Nonetheless, the imposition of conscription by an act of Congress, whether implemented by national action or through state militias, remained unauthorized, and in violation of both the guarantee of state militia independence in Article I and of the Second and Tenth Amendments -- Madison made this clear long before, and he was in a position to clarify it.
(As to the Second, the word "state" in that long-disputed first clause actually did have a definite constitutional meaning -- though to justify, not to restrict, the scope of a "right of the people.")

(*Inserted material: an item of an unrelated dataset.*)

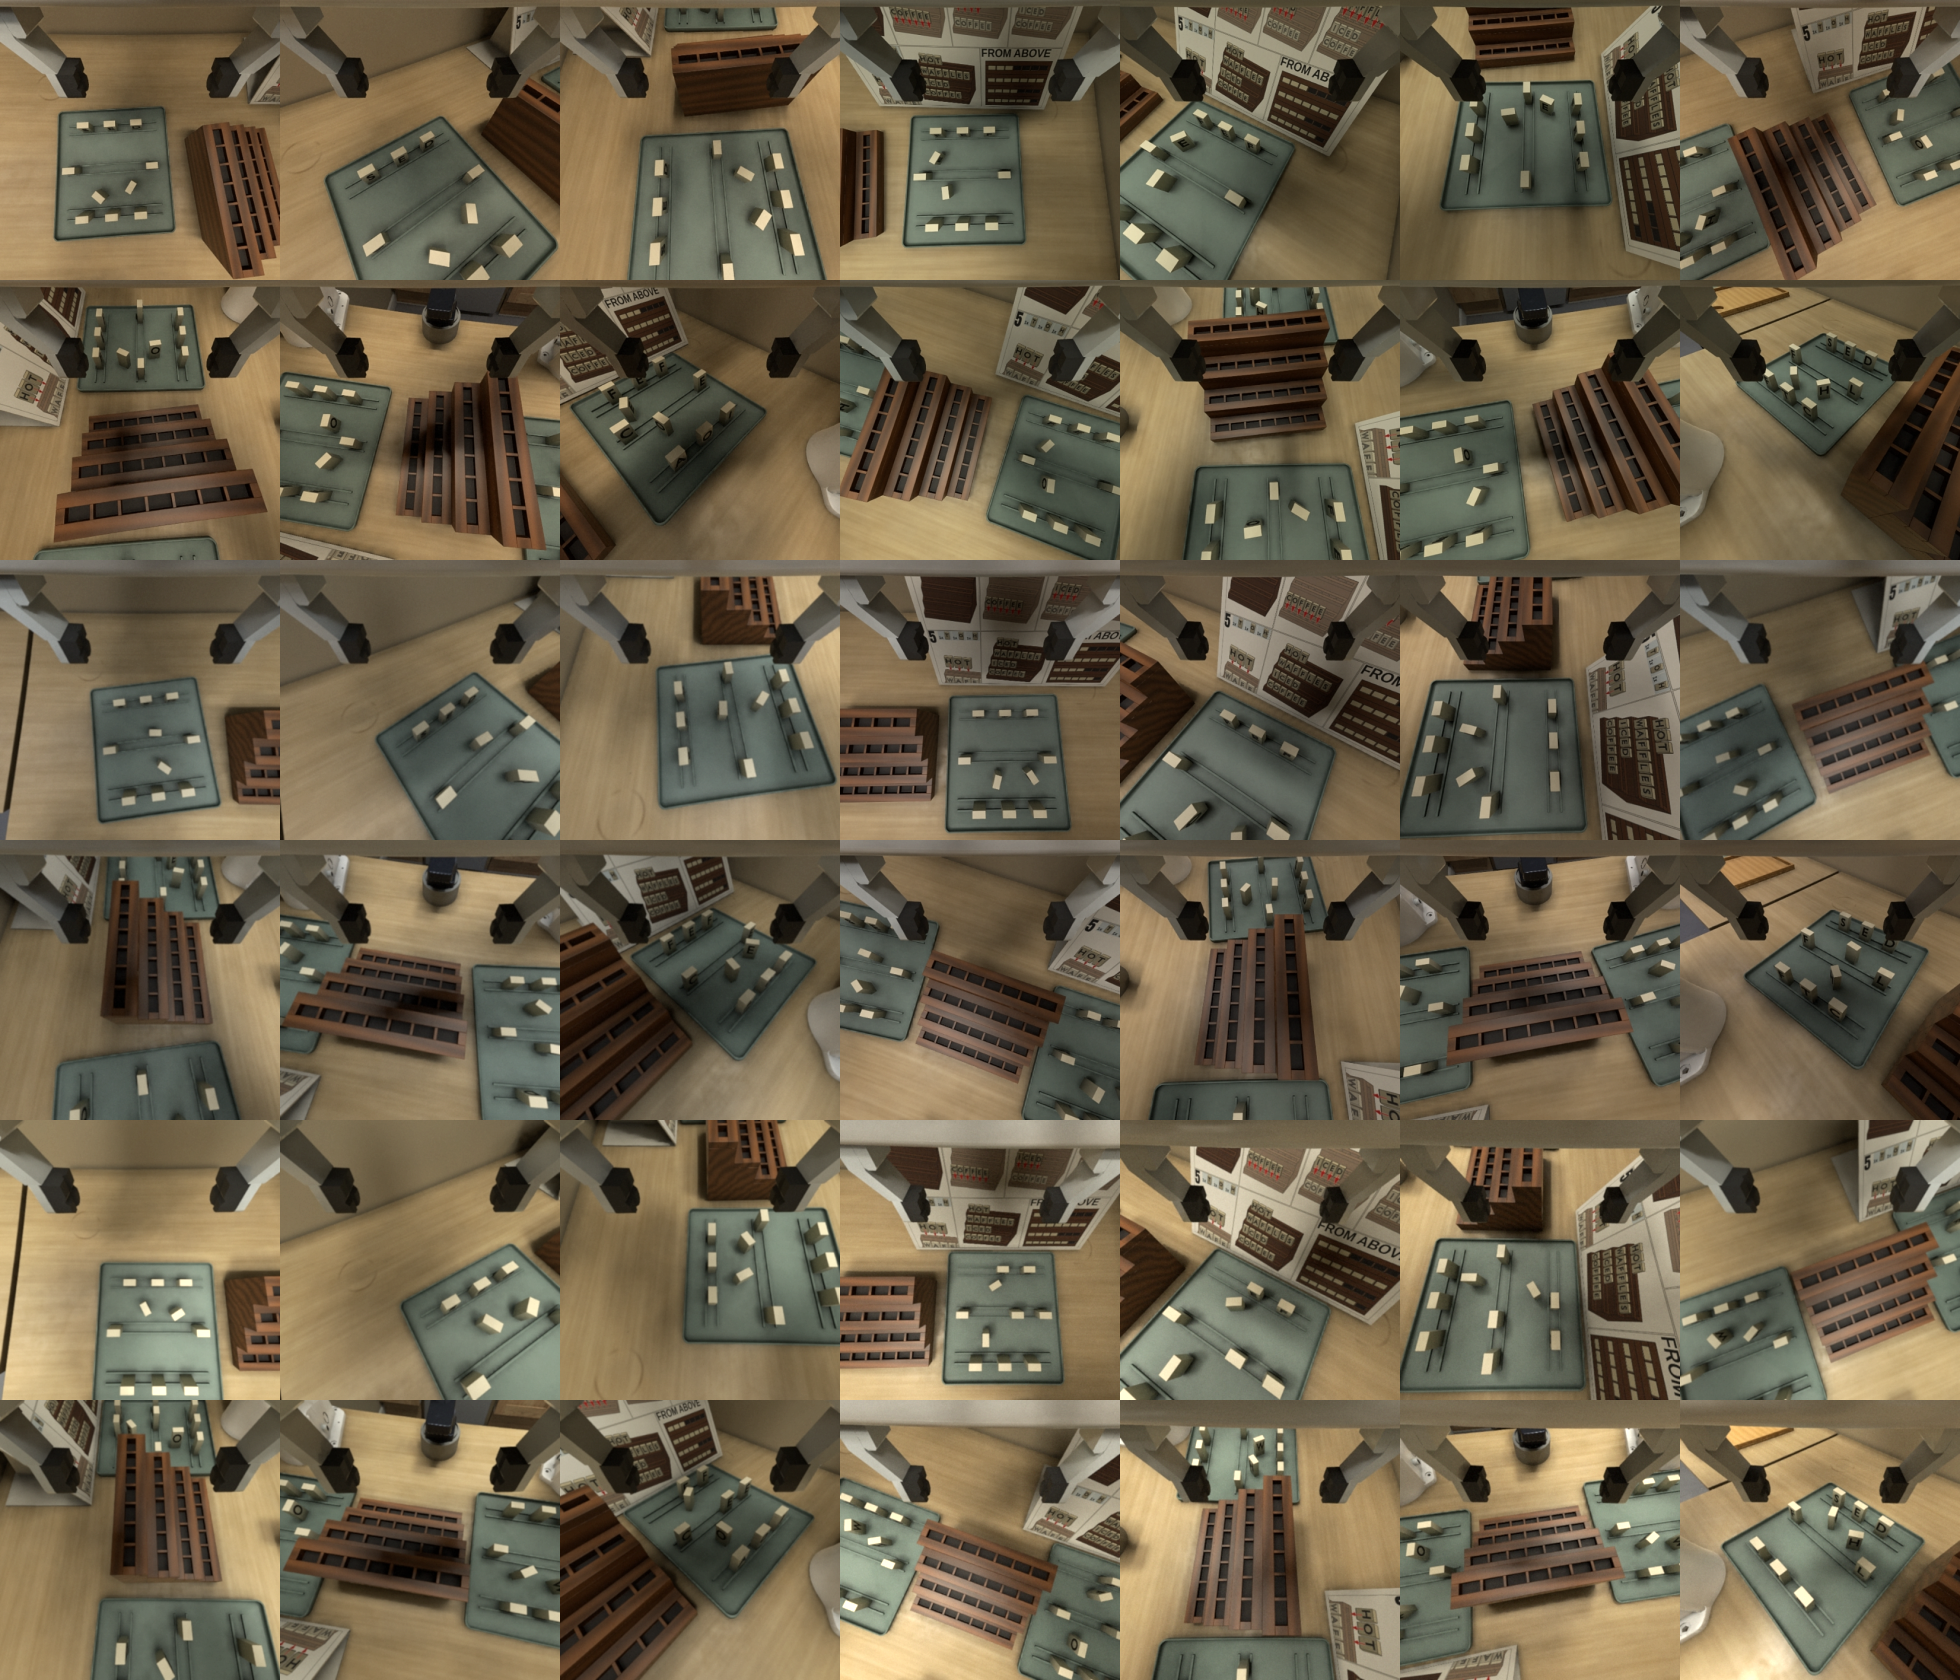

And the Confederate States Constitution adopted all three of these provisions nearly verbatim from the United States Constitution. So it was against any semblance of the rule of law, and merely "justified" by the assertion of wartime necessity, on both sides of the Potomac.
The United States Marines were authorized 2 July, 1798.
Your whole argument is just a bit too slick and convenient.
Walt
Marines predated the Constitution of 1787, and were a part of the Navy, even if the present structure was not yet formed under the new Constitution.
Your whole argument is just a bit too slick and convenient.
Well, that rejoinder is both the politest in form and the emptiest in substance that I've seen around here in a long time! I thank you for the former, and shake my head in amusement (which is all it deserves) at the latter.
Thank you for this post. Just today my anti-cop, anti-Bush, pro-Castro, anti-Ashcroft criminal procedure professor was bitching about Lincoln doing this. She made the comment, "Most everybody will now say that this was a huge mistake my Lincoln." Sometimes I think she and others don't look back at the situation President Lincoln and the Union was facing.
Lay this on 'em:
"Lincoln, with his usual incisiveness, put his finger on the debate that inevitably surrounds issues of civil liberties in wartime. If the country itself is in mortal danger, must we enforce every provision safeguarding individual liberties even though to do so will endanger the very government which is created by the Constitution? The question of whether only Congress may suspend it has never been authoritatively answered to this day, but the Lincoln administration proceeded to arrest and detain persons suspected of disloyal activities, including the mayor of Baltimore and the chief of police."
-- Chief Justice of the United States William Rehnquist, February, 1999
Walt
And ignore #28, #29 and #30.
Walt
Yeah, I heard that.
Walt
Your #28 and #30 were answered by my reply to Non-Sequitur. Your #29 shows an adherence to the faulty reasoning of Justice Holmes, which dealt with the theater -- not with overthrows. (Which in itself has been given latitude under the First Amendment by the courts, especially in peacetime.)
Read the thread below your own replies first, please. Not everything can or even should be answered directly. Principles operate here, and time is scarce. Sorry if that all sounds condescending -- it's not meant to be. It's intended to note facts.
You were being too slick and convenient. The 1st amendment does not cover speech aimed at the violent overthrow of the government.